La reprise de la boucherie-charcuterie familiale

À la mort de son père en 1970, le jeune maquignon et chevillard lui succède et reprend la boucherie-charcuterie familiale. Il annonce sa décision à Roger qui, désolé de perdre son second, dissimulera mal sa déception en lançant : « Quand un soldat tombe, le régiment continue ! ». À l’entendre, le sang d’Albert ne fait qu’un tour et les amis feignent d’en découdre, chez Carmen toujours. Mais ces deux-là ne se quitteront vraiment qu’à la mort de Roger au terme de 57 ans d’une vie trépidante. Peu de temps après, Albert est appelé au service militaire et doit laisser un temps les clés de son magasin. À son retour, il fait évoluer le commerce de son père et change de locaux pour bénéficier de plus d’espace. C’est à ce moment-là qu’il lance son activité de traiteur et propose notamment les plats cuisinés par Pauline.

Lapins, daube, tripes, tomates farcies, écrevisses, millas et croustades régalent ses clients sans compter les 100 poulets farcis qu’il cuisine chaque samedi. Il sélectionne alors les viandes dans les fermes à 40 km à la ronde. À l’époque Nailloux possède son propre abattoir municipal et Albert y abat 4 à 5 bêtes par semaine.

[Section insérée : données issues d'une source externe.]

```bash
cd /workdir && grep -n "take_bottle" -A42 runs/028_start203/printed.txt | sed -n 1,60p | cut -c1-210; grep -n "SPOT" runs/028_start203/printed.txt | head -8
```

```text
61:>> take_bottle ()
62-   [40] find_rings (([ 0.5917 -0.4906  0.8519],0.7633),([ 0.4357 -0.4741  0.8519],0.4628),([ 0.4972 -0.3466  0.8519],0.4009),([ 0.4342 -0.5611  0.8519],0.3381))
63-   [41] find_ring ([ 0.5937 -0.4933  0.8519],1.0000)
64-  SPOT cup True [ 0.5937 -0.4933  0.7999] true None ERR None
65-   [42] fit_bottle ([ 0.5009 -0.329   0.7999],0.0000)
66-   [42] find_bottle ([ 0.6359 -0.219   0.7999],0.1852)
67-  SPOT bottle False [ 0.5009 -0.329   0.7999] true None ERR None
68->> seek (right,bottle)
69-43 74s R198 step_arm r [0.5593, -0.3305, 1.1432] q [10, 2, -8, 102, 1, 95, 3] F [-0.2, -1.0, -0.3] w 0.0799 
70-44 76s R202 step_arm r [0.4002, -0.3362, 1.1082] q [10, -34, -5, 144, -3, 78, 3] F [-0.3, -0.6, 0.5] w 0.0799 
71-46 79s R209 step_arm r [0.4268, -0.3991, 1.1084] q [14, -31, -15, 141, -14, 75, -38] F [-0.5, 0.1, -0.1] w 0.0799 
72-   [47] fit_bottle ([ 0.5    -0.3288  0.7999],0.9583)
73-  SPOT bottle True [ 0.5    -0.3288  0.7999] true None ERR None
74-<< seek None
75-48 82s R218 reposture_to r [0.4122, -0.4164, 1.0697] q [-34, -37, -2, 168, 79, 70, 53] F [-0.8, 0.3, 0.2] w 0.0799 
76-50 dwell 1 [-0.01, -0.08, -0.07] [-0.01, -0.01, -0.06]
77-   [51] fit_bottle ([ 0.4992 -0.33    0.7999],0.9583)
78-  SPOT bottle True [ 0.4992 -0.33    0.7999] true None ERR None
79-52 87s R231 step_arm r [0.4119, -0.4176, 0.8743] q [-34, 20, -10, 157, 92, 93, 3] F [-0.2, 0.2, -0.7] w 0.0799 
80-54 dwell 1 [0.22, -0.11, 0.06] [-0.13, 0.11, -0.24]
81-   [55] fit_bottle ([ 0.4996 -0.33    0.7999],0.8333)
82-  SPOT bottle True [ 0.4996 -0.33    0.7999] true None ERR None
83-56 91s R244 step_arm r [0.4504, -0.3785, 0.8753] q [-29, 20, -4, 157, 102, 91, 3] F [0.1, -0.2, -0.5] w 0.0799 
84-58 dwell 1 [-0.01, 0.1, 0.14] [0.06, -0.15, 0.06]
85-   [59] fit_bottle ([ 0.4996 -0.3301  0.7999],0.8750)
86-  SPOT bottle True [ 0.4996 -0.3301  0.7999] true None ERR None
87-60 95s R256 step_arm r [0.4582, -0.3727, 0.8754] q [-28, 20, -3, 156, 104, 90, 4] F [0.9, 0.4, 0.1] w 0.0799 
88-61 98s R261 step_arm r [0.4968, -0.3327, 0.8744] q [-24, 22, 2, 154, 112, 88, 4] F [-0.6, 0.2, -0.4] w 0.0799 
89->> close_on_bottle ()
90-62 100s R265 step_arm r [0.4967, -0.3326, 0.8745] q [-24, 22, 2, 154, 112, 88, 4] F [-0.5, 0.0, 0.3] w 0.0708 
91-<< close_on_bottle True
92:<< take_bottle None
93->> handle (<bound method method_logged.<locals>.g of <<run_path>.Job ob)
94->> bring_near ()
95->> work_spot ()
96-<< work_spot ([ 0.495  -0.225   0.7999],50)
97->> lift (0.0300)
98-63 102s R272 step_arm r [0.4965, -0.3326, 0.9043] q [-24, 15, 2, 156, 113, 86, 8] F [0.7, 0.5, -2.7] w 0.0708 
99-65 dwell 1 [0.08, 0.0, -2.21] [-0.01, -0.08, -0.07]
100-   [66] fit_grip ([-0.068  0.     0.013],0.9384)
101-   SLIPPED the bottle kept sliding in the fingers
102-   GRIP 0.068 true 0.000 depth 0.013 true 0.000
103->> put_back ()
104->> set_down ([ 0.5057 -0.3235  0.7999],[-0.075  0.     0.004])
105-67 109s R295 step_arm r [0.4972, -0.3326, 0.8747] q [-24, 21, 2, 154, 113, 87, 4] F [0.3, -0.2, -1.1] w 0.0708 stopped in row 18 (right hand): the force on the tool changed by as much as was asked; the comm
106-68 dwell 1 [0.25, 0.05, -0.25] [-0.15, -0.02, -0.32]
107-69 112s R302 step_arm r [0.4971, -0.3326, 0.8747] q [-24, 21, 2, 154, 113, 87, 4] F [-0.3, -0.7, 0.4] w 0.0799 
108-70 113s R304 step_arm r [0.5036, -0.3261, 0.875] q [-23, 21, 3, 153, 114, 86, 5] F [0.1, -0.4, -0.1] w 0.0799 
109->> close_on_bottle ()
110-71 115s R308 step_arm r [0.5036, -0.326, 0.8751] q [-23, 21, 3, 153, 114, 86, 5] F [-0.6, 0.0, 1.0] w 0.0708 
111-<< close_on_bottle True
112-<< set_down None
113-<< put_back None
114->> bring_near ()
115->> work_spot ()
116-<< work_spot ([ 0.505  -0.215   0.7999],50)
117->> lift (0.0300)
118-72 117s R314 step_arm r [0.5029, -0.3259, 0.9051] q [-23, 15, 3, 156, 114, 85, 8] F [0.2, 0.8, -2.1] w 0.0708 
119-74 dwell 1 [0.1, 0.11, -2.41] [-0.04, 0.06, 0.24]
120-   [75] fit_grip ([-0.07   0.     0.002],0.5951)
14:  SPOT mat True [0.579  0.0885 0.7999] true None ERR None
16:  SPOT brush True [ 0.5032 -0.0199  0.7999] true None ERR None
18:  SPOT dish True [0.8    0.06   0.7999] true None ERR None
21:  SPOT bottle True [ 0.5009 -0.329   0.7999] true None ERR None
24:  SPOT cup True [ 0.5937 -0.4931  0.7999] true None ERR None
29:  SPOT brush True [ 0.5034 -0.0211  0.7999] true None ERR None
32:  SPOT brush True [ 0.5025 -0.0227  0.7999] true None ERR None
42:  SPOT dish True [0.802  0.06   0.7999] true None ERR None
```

La boucherie-charcuterie familiale prospère alors que Pauline continue de tenir le café jusqu’à sa disparition en 1977, après quoi son fils décide de s’en séparer.

La Ferme de Champreux : un coup de cœur

Dans un premier temps, c’est pour son fils Patrick, talonneur au Stade Toulousain et diplômé de l’école hôtelière de Tarbes, que le boucher de Nailloux acquiert ce vieux corps de ferme. Le bâtiment doit être rénové, qu’à cela ne tienne, il commence à vendre ses préparations culinaires dans un camion, au milieu de chevaux. Dans le même temps, parce qu’il lui faut bien trouver des meubles pour aménager Champreux et compléter ses revenus, il ouvre une brocante à Nailloux où il vend de la vaisselle déclassée. Il se lance aussi dans la restauration de meubles dont certains sont à la vente dans le restaurant. Finalement, après quelques temps, c’est Albert qui coiffe la toque en cuisine, un métier qu’il apprend patiemment en reproduisant les gestes de sa mère et en copiant ceux de son fils. Comme toujours, il trouvera aussi de nouveaux guides sur sa route, ce fut le cas de Jacques Bergan, chef de brigade sur le paquebot France. Ce dernier lui donne un coup de main en même temps qu’il le forme à l’art culinaire. Albert Bentaboulet tirera de cette expérience un autre de ces préceptes : être un bon observateur pour faire sienne les bonnes idées en y apportant sa propre patte. Et des idées, on peut dire que le restaurateur n’en a pas manqué. Il organise sur le site du restaurant des promenades à dos d’âne, des lotos ou encore la vente de galettes des rois et de croustades. Champreux devient un lieu incontournable de la vie locale en même temps qu’un nouveau terrain de jeu pour l’ancien boucher. Pour l’accompagner dans cette aventure, Irène Pez sera l’un des maillons de la réussite de l’établissement. Dotée d’une main de fer dans un gant de velours, elle gère la salle, les réservations et mille autres choses indispensables. Le restaurateur sera également entouré de Nadine, Roger, Ida, Rita et Momo pour ne citer qu’eux ainsi que par les membres de son clan : Patrick d’abord, comme indiqué précédemment, puis son second fils Brice et enfin sa fille Amandine et son gendre Eric. Albert Bentaboulet est reconnaissant envers chacun d’entre eux de l’avoir aidé à « sortir de terre son bébé » comme il aime à appeler La Ferme de Champreux.

On aurait pu évoquer ici les nombreuses autres passions d’Albert Bentaboulet. Celle pour les belles voitures par exemple qui l’a conduit à fréquenter les salles de vente jusqu’à y créer un restaurant à Beauzelle, puis à Bordeaux. Ou encore celle de la chasse, lui qui a été pendant de nombreuses années lieutenant de Louveterie et qui, pour témoigner de cette passion, a fait don à la mairie de Nailloux d’un terrain de 2 800 m2 afin d’y édifier une maison de la chasse. Pour aller aussi loin que la faconde d’Albert Bentaboulet nous porte, il faudrait effectivement plus d’un reportage… « C’est fou tout ce que l’on peut faire en une vie ! » répètera-t-il souvent au cours de notre entretien. Lorsqu’on est passionné et qu’on aime la vie, se permettra-t-on d’ajouter.